Wednesday, 2 September 2009

The Black Album

The headline in the London freesheet on my way to Hanif Kureishi’s new play The Black Album read ‘Racists Kidnap Muslim Leader’. Noor Ramjanally, from Loughton, Essex, was reportedly abducted from his home at knifepoint by two men, bundled into the boot of a car and driven to Epping Forest. There he feared he was about to be murdered when one of the men said ‘Let’s do it here.’ Instead, he was warned, ‘We don’t want [your] Islamic group in Loughton. If you don’t stop, we’ll come back.’
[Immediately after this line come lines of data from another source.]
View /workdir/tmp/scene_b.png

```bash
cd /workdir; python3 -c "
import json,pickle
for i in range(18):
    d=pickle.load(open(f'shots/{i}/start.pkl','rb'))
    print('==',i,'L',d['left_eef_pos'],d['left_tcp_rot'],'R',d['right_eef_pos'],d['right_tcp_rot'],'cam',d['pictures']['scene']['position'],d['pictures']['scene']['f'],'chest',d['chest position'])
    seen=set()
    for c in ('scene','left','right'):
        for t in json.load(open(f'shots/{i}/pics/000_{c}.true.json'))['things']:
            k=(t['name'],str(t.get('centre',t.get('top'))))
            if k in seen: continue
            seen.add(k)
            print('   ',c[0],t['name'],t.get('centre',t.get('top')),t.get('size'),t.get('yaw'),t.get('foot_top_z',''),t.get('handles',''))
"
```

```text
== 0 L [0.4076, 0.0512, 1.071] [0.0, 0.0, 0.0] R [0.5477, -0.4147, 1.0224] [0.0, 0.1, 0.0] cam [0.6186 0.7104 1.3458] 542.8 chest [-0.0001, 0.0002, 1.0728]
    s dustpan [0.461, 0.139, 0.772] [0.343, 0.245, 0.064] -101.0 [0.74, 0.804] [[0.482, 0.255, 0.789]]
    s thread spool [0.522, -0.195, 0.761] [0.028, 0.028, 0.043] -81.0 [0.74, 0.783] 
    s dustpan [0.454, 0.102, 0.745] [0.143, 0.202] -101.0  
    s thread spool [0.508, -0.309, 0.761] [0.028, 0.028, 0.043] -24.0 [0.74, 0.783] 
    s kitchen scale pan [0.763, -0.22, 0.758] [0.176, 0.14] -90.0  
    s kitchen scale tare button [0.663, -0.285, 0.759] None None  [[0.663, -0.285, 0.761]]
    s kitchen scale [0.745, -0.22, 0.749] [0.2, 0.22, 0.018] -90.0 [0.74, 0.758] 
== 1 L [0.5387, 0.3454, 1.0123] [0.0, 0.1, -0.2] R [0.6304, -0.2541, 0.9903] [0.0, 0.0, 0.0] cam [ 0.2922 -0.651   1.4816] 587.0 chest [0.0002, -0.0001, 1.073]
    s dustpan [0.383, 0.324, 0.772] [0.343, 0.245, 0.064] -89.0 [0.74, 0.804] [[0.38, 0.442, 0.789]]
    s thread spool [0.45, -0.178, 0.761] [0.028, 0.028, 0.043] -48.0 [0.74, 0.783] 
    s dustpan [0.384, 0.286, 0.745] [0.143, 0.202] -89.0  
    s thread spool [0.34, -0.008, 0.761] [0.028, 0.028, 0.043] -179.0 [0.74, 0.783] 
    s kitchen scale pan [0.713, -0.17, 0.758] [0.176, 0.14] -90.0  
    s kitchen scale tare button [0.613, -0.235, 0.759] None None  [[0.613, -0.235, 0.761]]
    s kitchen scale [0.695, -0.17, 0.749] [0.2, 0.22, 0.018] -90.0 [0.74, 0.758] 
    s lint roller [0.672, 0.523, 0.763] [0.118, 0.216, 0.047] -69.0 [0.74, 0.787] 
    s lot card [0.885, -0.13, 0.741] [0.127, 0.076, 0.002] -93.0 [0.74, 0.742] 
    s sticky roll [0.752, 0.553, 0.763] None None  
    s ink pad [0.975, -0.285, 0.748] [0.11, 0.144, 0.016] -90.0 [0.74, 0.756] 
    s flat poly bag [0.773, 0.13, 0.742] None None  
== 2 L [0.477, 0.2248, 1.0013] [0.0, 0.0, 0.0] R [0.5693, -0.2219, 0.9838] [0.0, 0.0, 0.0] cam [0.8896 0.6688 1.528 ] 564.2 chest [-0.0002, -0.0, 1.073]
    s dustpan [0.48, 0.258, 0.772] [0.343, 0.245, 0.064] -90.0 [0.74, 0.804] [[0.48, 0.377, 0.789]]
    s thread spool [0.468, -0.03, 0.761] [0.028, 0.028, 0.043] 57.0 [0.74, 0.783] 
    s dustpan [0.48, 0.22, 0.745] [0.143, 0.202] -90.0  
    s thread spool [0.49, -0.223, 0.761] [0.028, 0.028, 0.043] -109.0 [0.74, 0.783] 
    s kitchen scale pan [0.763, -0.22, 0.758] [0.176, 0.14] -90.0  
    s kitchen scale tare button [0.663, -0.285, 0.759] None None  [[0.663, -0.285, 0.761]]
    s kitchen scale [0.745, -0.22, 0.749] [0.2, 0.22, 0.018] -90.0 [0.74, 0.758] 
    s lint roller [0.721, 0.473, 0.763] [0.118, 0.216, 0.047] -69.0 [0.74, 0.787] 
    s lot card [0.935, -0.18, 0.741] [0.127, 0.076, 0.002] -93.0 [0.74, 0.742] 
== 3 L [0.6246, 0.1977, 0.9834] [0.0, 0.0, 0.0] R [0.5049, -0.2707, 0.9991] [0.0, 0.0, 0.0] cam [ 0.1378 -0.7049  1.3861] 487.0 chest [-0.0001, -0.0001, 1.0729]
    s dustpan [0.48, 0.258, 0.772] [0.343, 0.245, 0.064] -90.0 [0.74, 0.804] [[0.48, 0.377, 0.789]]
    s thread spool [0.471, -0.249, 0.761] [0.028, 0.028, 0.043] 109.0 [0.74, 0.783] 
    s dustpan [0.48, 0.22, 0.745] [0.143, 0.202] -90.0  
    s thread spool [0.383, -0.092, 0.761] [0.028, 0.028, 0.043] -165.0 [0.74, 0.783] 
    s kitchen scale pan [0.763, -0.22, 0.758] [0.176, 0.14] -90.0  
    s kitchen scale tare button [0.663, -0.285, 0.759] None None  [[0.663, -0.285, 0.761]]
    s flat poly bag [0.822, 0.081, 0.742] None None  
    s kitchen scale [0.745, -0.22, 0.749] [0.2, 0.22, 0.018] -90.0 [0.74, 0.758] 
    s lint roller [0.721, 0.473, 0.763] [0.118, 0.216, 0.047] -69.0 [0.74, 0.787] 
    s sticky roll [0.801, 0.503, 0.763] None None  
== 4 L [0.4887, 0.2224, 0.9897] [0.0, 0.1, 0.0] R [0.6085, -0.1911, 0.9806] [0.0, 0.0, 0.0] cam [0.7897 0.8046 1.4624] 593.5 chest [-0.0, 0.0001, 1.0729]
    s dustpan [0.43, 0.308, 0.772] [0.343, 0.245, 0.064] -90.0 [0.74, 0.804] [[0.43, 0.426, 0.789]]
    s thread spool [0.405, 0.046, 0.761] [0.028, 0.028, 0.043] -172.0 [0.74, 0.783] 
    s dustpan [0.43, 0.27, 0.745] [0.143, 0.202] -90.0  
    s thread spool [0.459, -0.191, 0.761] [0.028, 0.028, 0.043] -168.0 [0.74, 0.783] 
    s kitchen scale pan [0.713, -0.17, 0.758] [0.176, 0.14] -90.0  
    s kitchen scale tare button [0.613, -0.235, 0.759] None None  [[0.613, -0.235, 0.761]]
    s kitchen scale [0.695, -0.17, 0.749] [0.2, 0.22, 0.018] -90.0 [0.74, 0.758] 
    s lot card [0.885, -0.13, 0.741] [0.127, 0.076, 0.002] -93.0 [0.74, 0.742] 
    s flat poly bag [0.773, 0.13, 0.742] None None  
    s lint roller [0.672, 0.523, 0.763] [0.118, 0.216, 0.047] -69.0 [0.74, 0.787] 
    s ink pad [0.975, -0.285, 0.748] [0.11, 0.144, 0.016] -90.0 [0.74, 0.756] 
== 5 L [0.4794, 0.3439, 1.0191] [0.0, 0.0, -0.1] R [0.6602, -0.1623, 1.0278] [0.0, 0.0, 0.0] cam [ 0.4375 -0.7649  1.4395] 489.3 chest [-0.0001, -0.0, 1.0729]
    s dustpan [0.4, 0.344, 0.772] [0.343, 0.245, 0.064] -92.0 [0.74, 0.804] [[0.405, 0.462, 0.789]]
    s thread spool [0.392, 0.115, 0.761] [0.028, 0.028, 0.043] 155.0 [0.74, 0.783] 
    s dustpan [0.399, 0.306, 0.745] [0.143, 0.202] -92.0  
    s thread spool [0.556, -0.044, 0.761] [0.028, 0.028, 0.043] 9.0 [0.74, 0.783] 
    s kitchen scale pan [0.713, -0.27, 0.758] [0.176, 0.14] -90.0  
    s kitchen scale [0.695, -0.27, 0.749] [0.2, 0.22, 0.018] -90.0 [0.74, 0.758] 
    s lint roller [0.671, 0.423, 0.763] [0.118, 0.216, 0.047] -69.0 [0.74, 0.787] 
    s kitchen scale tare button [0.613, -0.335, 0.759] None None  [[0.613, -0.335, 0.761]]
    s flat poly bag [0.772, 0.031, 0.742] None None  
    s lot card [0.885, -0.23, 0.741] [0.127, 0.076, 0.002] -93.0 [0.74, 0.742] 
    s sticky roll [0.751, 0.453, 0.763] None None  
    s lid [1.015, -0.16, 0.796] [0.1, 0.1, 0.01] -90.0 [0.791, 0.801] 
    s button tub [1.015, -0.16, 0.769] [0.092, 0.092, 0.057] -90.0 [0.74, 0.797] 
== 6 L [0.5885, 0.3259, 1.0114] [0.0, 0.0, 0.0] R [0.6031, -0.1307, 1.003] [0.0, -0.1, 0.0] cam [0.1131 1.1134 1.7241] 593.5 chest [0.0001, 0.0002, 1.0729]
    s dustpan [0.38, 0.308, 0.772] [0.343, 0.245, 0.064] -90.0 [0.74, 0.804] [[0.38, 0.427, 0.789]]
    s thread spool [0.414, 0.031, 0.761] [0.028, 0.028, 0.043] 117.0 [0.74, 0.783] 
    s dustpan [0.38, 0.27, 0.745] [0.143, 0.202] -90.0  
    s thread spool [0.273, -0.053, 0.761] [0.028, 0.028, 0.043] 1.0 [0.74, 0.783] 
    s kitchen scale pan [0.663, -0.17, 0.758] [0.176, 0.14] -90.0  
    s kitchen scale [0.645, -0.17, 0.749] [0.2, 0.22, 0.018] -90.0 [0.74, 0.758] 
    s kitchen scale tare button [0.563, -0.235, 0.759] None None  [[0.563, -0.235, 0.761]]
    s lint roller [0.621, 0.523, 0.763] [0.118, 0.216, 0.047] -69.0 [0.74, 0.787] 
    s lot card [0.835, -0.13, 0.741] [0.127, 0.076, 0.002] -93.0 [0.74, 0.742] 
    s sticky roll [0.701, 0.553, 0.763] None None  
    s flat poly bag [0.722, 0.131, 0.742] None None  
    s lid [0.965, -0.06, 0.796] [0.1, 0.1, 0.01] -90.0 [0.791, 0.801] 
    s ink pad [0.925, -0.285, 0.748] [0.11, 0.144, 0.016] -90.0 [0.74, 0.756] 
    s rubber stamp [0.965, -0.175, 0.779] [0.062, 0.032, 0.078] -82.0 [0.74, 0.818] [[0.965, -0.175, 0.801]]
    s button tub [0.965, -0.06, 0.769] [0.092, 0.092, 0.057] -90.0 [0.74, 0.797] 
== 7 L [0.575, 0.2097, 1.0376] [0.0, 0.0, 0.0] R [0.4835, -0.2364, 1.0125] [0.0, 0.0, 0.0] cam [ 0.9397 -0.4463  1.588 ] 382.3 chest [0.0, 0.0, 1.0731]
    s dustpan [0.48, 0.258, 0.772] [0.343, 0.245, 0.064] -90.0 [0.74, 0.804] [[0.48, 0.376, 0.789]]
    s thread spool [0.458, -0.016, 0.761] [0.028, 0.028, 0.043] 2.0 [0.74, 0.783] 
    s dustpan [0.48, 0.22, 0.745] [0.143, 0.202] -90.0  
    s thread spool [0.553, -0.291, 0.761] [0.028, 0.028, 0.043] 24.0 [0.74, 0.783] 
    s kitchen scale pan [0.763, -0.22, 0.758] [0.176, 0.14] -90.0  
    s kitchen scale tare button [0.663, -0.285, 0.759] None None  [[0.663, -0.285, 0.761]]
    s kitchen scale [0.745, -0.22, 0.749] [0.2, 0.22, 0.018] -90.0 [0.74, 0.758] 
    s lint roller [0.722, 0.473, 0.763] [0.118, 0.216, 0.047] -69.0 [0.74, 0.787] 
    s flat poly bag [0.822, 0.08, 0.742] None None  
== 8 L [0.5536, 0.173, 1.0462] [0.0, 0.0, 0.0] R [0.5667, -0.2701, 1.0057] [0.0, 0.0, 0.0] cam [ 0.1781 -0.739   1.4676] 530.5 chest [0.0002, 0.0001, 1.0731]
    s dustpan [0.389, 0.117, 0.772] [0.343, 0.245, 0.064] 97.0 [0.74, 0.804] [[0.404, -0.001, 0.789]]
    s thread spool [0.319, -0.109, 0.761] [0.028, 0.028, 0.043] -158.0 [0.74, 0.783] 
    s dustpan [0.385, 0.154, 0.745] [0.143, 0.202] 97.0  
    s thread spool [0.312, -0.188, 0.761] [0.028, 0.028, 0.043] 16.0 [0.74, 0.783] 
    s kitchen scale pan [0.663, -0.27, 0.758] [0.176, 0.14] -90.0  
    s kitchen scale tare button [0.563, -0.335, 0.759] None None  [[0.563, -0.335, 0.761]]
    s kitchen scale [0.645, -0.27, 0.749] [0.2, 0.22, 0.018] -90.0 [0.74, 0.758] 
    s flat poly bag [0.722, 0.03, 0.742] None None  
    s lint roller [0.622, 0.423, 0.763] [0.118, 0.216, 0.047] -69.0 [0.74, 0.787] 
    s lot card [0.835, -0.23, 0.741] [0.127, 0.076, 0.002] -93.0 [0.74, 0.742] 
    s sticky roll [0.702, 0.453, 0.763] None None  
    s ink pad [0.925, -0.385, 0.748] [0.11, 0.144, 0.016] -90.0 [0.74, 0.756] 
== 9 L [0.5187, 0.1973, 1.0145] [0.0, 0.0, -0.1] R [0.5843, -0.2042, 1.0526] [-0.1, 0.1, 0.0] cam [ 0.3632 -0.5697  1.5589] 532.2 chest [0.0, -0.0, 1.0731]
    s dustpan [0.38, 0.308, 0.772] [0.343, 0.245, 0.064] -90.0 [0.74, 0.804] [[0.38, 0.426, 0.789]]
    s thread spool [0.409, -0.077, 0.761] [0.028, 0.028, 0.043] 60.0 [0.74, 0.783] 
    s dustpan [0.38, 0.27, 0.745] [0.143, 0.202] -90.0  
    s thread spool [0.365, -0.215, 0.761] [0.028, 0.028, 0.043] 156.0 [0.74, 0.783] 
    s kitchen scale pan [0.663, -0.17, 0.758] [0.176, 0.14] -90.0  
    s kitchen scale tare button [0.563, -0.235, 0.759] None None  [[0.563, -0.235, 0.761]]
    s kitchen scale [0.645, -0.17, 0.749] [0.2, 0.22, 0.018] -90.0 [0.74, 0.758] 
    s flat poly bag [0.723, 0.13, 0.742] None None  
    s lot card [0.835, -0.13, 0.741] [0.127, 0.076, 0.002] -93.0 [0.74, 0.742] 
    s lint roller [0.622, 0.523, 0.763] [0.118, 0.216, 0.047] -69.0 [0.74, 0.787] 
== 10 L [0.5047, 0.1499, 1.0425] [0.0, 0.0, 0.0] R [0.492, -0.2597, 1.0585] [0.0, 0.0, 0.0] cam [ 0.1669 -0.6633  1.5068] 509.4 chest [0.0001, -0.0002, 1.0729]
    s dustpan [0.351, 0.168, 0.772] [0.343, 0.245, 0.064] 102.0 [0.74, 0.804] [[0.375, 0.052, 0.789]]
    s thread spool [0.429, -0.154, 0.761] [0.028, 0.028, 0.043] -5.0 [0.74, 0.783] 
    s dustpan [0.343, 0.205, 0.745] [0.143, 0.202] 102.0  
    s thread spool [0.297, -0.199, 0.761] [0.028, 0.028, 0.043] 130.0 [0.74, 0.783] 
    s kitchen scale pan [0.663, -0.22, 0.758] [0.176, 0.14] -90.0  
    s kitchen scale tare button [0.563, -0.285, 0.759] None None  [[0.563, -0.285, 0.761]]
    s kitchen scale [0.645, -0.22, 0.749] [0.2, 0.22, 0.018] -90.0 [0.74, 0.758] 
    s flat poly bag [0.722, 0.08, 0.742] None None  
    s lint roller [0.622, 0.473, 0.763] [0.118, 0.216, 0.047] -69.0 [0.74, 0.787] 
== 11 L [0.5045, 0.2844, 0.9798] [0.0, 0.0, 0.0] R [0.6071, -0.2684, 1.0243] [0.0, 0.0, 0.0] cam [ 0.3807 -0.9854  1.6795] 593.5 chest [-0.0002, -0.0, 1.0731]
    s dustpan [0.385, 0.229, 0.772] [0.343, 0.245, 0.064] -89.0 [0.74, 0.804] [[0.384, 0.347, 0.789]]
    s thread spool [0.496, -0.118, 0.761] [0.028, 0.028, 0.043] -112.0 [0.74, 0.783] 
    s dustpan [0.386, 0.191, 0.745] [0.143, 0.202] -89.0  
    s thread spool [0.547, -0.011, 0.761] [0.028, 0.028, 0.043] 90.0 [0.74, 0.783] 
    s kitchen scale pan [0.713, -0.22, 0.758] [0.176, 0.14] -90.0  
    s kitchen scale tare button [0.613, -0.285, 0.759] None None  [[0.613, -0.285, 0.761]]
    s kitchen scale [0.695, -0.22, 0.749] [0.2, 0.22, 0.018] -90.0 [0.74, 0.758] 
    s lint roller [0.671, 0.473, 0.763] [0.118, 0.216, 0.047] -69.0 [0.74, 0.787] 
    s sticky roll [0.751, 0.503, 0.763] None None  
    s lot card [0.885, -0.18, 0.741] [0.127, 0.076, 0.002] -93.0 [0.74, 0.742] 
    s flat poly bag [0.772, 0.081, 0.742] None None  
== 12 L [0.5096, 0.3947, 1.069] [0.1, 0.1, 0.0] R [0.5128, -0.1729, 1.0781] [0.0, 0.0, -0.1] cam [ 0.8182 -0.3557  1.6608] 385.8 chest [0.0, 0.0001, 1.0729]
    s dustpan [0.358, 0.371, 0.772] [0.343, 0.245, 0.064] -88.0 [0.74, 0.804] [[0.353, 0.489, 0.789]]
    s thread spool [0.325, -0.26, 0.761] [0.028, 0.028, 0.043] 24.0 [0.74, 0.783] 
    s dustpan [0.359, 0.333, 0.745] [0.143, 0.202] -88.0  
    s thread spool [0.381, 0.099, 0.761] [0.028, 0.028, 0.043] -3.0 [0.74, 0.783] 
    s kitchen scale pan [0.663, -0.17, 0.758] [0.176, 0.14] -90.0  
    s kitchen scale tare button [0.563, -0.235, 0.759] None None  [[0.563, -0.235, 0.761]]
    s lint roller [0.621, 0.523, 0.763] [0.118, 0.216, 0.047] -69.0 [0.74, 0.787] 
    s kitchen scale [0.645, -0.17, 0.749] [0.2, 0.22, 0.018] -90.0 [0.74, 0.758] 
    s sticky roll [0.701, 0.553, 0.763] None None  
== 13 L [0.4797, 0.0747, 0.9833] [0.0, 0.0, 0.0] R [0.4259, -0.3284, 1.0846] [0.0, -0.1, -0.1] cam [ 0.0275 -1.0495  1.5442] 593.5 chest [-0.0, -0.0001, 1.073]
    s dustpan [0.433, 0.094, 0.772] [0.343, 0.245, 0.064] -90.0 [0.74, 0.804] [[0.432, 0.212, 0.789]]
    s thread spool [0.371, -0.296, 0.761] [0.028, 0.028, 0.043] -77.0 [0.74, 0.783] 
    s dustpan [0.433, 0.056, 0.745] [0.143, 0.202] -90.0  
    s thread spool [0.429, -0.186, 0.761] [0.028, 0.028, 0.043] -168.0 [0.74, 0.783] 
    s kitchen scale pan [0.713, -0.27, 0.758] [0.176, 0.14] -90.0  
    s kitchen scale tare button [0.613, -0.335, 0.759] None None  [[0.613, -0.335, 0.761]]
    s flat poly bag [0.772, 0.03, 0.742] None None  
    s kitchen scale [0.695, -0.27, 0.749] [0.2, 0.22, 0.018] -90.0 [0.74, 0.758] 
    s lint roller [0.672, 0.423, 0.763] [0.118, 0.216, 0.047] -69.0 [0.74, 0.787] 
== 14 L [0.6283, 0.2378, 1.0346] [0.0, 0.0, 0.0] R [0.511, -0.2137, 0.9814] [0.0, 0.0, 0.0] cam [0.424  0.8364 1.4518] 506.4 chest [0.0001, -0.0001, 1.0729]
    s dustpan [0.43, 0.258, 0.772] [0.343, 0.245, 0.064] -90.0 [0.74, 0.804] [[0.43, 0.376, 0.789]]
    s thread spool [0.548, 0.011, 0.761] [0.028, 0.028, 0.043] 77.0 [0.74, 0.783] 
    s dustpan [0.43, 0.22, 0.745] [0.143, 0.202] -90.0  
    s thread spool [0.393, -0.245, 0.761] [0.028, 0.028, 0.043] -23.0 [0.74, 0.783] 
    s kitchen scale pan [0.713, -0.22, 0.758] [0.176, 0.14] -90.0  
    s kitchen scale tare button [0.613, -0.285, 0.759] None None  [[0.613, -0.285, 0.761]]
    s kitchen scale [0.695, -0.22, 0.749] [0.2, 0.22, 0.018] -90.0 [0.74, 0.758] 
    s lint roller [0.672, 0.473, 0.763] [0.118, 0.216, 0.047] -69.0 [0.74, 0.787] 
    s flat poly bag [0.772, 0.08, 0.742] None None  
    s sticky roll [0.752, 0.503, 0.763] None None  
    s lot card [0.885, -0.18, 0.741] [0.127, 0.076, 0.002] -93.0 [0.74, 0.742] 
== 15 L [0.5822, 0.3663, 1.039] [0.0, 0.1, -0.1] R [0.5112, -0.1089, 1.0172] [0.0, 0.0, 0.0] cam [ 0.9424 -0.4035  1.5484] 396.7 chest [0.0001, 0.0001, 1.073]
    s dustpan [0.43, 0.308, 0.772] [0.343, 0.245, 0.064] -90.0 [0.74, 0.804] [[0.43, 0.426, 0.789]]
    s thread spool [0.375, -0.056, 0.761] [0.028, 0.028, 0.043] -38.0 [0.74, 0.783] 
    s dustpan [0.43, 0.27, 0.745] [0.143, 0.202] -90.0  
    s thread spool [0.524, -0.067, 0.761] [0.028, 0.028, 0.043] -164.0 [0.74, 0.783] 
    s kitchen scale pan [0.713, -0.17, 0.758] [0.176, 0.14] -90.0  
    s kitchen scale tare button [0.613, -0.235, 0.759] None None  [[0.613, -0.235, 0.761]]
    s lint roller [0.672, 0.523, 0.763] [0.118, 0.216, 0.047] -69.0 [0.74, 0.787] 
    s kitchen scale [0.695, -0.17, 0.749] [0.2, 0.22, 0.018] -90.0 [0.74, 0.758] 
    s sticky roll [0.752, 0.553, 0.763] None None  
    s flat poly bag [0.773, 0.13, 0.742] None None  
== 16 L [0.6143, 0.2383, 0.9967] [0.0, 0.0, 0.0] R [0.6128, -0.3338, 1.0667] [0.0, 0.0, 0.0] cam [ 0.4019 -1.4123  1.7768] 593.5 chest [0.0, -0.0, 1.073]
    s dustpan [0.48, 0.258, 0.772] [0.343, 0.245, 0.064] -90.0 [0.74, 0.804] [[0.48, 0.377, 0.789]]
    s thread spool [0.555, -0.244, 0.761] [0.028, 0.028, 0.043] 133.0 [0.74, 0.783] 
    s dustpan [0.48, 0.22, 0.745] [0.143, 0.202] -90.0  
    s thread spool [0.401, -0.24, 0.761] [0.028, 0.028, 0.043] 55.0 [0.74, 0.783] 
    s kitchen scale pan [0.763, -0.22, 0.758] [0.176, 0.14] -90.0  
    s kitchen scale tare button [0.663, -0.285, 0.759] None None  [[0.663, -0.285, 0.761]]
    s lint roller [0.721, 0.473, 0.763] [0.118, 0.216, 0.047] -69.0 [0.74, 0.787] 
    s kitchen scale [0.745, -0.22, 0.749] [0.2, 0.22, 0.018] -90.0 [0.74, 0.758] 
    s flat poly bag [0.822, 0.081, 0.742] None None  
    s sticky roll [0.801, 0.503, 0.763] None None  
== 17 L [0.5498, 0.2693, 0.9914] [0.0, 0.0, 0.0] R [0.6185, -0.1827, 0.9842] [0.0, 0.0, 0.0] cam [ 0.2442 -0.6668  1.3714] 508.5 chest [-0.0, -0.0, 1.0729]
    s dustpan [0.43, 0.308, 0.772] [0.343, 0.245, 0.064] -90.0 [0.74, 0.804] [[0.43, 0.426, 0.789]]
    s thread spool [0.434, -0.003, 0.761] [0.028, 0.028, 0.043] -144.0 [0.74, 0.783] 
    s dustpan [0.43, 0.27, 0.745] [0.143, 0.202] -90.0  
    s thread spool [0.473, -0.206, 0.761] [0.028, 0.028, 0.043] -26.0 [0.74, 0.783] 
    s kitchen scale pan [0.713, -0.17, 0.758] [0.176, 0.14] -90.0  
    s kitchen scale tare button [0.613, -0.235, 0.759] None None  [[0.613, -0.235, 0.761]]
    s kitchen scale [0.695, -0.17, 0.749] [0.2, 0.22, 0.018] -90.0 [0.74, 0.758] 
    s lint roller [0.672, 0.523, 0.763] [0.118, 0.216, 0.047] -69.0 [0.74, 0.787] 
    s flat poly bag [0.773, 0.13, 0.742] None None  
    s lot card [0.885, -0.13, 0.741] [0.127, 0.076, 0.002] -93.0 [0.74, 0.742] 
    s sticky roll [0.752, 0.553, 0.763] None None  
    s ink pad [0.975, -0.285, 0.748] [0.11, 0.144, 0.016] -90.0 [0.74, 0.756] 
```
Ramjanally has been the target of a hate campaign, including the firebombing of his house, since starting a regular Friday afternoon prayer meeting in a Loughton community hall in March. It’s the sort of overt, spilling-over-into-violence bigotry that frequently goes along with far-right electoral success. The BNP has four councillors in the area, whose leader Pat Richardson denied his party’s involvement in the attacks on Ramjanally with the comment that ‘firebombing is not a British method. A brick through the window is a British method, but firebombing is not a way of showing displeasure.’

It is indeed a brick rather than a firebomb that goes through the window of a Pakistani butcher’s home in The Black Album. But the effect of such attacks, and the lower-level, everyday racism encountered especially – and, since 9/11, increasingly – by Muslims of Asian origin in Britain is no less incendiary.

It is this anti-‘Paki’ sentiment that provides the backdrop to Kureishi’s play, which is based on his second novel, written in 1995 and set in 1989, when the Iranian Supreme Leader Ayatollah Khomeini’s fatwa against Salman Rushdie called on Muslims to murder the author and his book The Satanic Verses was being burnt in Bradford and other cities. The Black Album relates the rise of a militant, political Islam, told through the prism of Shahid, a young student, newly arrived in London, who had been so scarred by his experience of racism at school in Sevenoaks that he had wanted to deny his own identity and be a racist himself.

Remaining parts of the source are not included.